Yes, it was, wasn’t it, Blackstone agreed silently.
He wondered why he kept giving in to the urge to snipe at Walsh. It wasn’t as if he didn’t like the man. He did like him. Perhaps, despite the Major’s weakness for the bottle, he even admired him.
He was sure that if they’d been sergeants in India together—or both inspectors in Scotland Yard—they’d have got on famously. But the problem was, they hadn’t been either of those things. They weren’t equals, nor were ever likely to be—and somehow the upper classes always brought out the worst in Blackstone.
‘You’re quite right,’ he said aloud. ‘The remark was uncalled for, and I apologize for it.’
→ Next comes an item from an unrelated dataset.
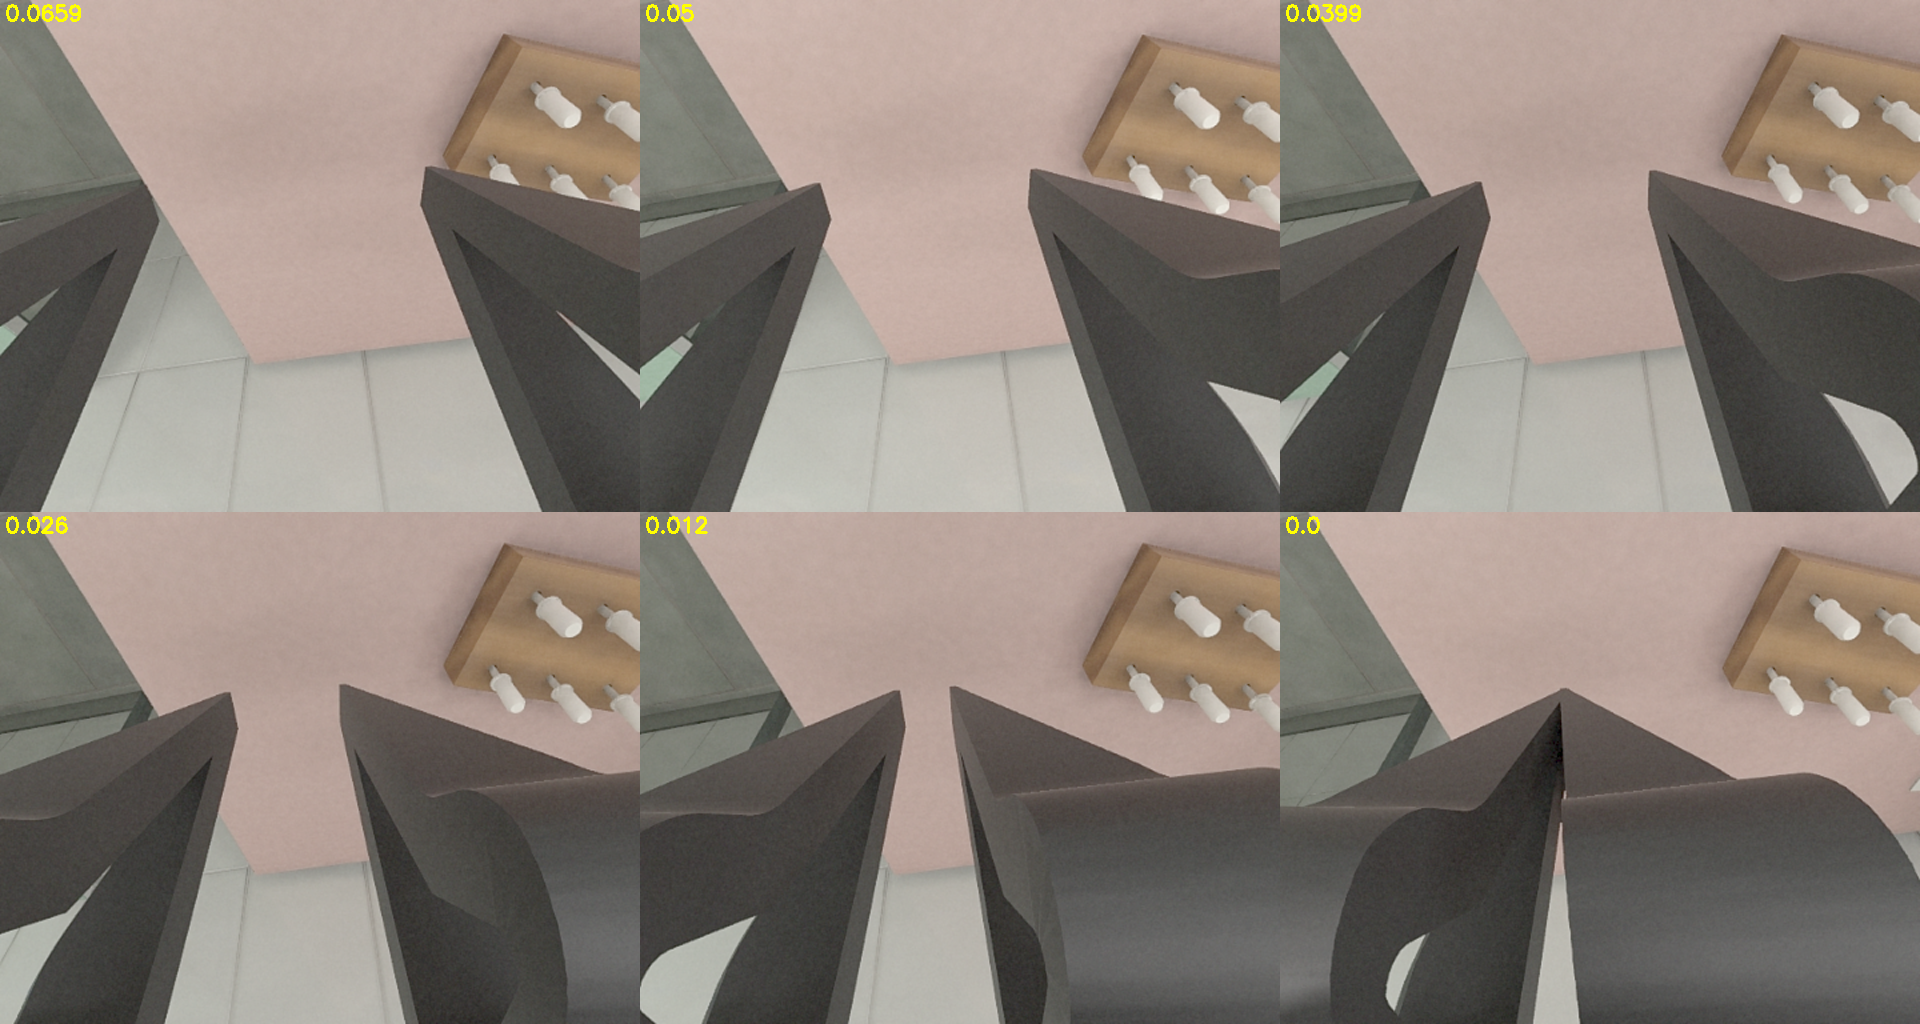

‘Don’t give it another thought,’ Walsh said—and sounded as if he meant it. ‘As a matter of fact, you may be right. Possibly we do all have a few screws loose. But I was talking about the fact that it’s sometimes very hard to give up India. It’s like a drug.’ He paused. ‘You were there yourself, weren’t you? Surely you know what I’m talking about.’
‘We were in two different countries,’ Blackstone told him. ‘When you talk about the effect your India could have on a man, what you mean is the effect it could have on an officer. I was in the ranks myself.’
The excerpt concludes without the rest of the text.